BACA JUGA: Belasan Anggota Geng Motor di Semarang Ditangkap Polisi, Sebagian Besar Pelajar SMK
Dalam perjalanannya, banyak anak muda yang kemudian bergabung dengan BSJ. Menurut Anis, ini sinyal positif bagi kemakmuran masjid. Anak-anak muda juga sering membawa temannya setiap kali datang ke Subuhan bareng ini.
“Tolak ukur anggota anak muda bertambah, saat ada agenda, kami masih asing ini siapa ya, ternyata anggota baru. Dan datengnya barengan dengan kelompoknya,” katanya.
“Beberapa anggota juga kadang mengajak anaknya, di Jogja hari Sabtu libur sekolahnya, jadi bisa sebagai kaderisasi,”
Salat Subuh Serasa Salat Jumat
Kumpul dan riding dini hari, BSJ pernah berpapasan dengan anak-anak yang kemungkinan besar sedang klitih. Dalam perjalanan ke suatu masjid, mereka melihat lima motor yang sedang mengejar satu motor. Sadar itu bisa saja klitih, anggota BSJ berusaha membantu.
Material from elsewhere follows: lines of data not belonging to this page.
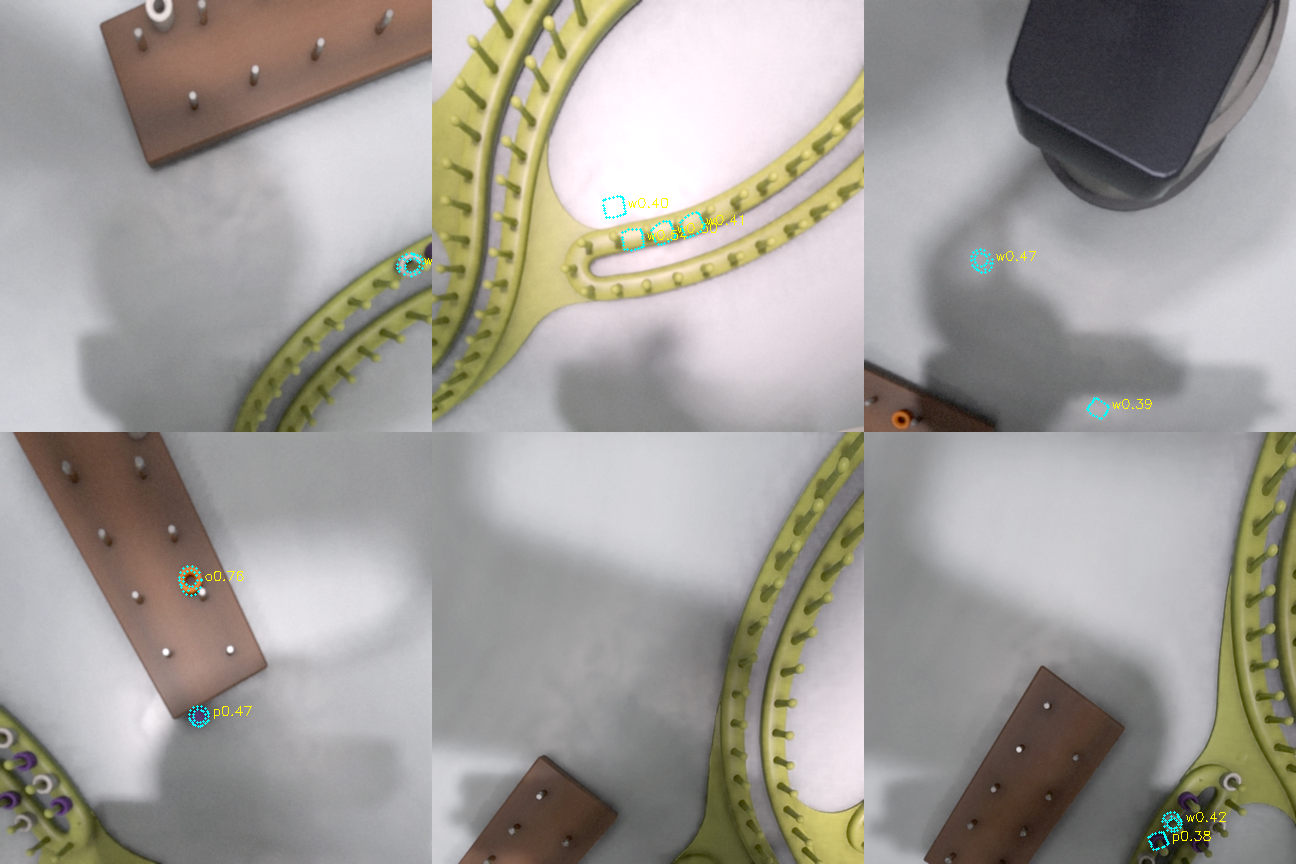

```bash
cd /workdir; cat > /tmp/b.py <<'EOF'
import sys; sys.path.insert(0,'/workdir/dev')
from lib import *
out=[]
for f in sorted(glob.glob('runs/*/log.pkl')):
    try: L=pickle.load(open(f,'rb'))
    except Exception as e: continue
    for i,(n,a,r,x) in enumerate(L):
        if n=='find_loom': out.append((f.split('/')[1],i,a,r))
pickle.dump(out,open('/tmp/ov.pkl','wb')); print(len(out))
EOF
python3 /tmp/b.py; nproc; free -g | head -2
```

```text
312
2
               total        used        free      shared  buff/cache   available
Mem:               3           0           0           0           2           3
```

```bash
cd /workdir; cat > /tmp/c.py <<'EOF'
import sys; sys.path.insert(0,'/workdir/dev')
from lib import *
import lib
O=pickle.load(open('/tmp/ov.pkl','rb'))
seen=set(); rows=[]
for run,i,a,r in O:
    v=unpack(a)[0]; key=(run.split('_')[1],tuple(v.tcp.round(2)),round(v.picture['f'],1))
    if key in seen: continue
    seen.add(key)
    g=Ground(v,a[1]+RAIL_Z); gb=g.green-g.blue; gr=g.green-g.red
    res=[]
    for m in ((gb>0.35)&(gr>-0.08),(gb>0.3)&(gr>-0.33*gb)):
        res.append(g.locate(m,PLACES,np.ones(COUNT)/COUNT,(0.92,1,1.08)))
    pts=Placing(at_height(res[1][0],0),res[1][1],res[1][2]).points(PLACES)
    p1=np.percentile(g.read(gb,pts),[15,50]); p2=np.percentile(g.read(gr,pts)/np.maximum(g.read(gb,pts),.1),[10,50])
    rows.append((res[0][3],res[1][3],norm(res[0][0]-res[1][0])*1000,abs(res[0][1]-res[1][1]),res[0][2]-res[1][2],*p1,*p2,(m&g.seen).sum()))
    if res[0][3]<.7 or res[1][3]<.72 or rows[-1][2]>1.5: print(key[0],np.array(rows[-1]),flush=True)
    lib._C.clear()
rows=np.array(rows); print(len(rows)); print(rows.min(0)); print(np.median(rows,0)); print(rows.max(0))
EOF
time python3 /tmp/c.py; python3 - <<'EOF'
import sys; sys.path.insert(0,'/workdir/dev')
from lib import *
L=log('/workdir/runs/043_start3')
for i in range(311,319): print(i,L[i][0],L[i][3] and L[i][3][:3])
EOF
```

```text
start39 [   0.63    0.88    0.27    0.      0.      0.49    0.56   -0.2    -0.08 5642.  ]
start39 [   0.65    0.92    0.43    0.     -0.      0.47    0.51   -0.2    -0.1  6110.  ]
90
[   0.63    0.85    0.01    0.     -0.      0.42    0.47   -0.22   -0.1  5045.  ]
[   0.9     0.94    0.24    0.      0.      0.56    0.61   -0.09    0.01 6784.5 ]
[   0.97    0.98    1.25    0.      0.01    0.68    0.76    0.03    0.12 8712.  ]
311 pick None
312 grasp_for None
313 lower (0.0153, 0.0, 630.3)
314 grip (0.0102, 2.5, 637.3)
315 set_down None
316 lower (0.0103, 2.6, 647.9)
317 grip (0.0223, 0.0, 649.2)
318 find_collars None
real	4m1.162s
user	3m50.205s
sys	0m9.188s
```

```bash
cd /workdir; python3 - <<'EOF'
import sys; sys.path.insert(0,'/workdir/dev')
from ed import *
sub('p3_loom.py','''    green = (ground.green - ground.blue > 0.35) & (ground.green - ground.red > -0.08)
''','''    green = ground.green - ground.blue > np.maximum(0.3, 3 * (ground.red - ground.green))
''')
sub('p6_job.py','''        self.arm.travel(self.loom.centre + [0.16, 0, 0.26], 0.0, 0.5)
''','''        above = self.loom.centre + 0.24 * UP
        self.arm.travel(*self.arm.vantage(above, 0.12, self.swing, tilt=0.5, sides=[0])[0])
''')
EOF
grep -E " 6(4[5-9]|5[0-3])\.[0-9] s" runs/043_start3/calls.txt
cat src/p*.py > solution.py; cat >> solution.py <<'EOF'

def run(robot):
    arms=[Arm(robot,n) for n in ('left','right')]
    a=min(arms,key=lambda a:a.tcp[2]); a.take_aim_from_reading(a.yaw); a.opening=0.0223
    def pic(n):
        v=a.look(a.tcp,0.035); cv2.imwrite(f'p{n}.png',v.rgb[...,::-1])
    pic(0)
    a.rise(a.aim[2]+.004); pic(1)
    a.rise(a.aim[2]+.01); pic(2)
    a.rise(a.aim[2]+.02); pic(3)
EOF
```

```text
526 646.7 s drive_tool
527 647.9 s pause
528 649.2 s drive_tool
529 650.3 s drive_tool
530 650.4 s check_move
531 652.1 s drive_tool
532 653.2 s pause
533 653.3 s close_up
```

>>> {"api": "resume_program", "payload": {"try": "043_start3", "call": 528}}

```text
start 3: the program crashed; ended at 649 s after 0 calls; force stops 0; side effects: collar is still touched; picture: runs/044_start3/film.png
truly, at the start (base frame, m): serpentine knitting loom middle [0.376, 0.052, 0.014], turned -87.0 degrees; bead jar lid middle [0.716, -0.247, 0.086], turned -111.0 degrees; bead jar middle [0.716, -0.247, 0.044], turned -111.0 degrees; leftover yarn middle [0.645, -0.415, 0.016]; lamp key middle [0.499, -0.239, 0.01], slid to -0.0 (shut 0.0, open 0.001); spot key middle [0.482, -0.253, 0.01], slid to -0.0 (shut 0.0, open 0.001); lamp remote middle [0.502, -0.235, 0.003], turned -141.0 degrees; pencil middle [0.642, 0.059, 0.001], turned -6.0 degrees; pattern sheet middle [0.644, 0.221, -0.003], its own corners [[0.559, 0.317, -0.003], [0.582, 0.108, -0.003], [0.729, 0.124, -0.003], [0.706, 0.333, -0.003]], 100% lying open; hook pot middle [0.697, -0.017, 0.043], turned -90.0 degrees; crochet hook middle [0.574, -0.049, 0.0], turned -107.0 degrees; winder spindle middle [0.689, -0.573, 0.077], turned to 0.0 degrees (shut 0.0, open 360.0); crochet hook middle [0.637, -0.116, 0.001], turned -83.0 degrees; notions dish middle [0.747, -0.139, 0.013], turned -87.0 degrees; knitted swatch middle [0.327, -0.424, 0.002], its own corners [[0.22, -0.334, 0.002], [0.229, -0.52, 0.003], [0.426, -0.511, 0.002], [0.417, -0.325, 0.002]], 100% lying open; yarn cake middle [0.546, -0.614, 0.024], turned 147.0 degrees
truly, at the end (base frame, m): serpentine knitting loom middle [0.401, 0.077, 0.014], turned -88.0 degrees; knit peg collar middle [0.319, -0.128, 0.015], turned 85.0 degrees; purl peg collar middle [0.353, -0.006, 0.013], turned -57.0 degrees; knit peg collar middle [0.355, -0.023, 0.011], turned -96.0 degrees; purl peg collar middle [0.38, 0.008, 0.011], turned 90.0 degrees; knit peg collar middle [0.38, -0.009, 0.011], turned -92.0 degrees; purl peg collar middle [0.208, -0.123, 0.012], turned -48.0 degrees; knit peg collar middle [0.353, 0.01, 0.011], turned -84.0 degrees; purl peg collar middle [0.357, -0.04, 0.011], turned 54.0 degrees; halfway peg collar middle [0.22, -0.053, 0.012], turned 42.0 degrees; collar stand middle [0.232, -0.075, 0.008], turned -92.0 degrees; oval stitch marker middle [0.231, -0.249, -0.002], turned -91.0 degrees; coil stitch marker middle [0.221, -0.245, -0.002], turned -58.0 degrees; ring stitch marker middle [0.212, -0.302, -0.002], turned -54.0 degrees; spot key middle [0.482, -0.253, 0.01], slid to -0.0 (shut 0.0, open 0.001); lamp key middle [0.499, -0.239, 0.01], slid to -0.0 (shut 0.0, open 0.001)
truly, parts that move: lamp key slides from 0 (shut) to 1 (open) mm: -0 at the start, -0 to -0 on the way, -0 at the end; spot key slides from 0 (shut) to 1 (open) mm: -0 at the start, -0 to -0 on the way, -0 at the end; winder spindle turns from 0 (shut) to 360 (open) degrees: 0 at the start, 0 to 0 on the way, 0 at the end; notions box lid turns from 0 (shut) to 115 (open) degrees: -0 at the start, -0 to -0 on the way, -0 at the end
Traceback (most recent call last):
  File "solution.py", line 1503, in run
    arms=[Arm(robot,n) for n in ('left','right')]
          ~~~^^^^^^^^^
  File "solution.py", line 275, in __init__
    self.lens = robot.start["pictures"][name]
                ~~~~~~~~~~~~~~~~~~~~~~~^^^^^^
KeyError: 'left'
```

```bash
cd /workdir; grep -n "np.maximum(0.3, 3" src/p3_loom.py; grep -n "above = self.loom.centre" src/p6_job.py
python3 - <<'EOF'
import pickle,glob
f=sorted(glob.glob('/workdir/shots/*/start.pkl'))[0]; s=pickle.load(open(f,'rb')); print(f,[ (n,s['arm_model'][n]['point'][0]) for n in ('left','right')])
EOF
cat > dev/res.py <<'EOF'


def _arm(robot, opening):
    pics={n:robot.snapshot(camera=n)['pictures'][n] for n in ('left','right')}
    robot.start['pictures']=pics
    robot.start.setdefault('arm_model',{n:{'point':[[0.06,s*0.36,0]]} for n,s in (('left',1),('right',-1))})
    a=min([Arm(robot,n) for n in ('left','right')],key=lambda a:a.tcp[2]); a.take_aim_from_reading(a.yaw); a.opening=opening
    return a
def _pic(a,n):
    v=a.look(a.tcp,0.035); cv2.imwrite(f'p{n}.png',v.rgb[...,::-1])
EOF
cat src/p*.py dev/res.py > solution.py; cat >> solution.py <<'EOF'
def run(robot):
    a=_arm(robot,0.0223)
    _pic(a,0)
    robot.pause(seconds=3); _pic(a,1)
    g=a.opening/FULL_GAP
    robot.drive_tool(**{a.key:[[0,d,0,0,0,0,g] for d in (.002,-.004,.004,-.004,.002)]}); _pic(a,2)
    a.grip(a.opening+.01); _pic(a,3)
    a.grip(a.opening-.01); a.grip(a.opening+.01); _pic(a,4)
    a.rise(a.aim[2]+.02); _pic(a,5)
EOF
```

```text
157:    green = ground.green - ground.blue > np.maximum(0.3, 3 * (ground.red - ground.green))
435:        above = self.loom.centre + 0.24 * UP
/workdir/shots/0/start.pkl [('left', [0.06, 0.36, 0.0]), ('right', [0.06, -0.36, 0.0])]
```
Melihat jumlah BSJ lebih banyak, anak-anak yang diduga klitih itu kemudian menjauh. “Pernah mendapat apresiasi dari Polda DIY, [kegiatan BSJ bisa menjadi] sarana meredam adanya penyakit kamtibmas, anak-anak muda yang dini hari masih nongkrong kami ajak Subuhan bareng,” kata Anis.
Di samping itu, BSJ punya harapan besar untuk menjadikan jamaah salat Subuh jumlahnya seperti saat Salat Jumat. Kondisi itu bisa menjadi tanda-tanda kebangkitan Islam. Rutin salat Subuh berjamaah juga menjadi cara membuat hati mereka senantiasa bertaut dengan masjid. Hal itu sebagai upaya untuk masuk dalam golongan orang yang mendapat perlindungan Allah saat hari kiamat.
Saat ini, kegiatan BSJ sudah masuk pekan ke-315, yang juga bisa berarti jumlah masjid yang mereka kunjungi sekitar itu. Targetnya, mereka bisa mengunjungi semua masjid di DIY yang jumlahnya ribuan.
“Berangkat dari hobi motoran, tapi kemudian mencintai masjid dengan cara yang berbeda, kita ramaikan masjid di kala waktu Subuh,” katanya. “Karena dakwah tidak harus di atas mimbar, tapi bisa di atas motor.”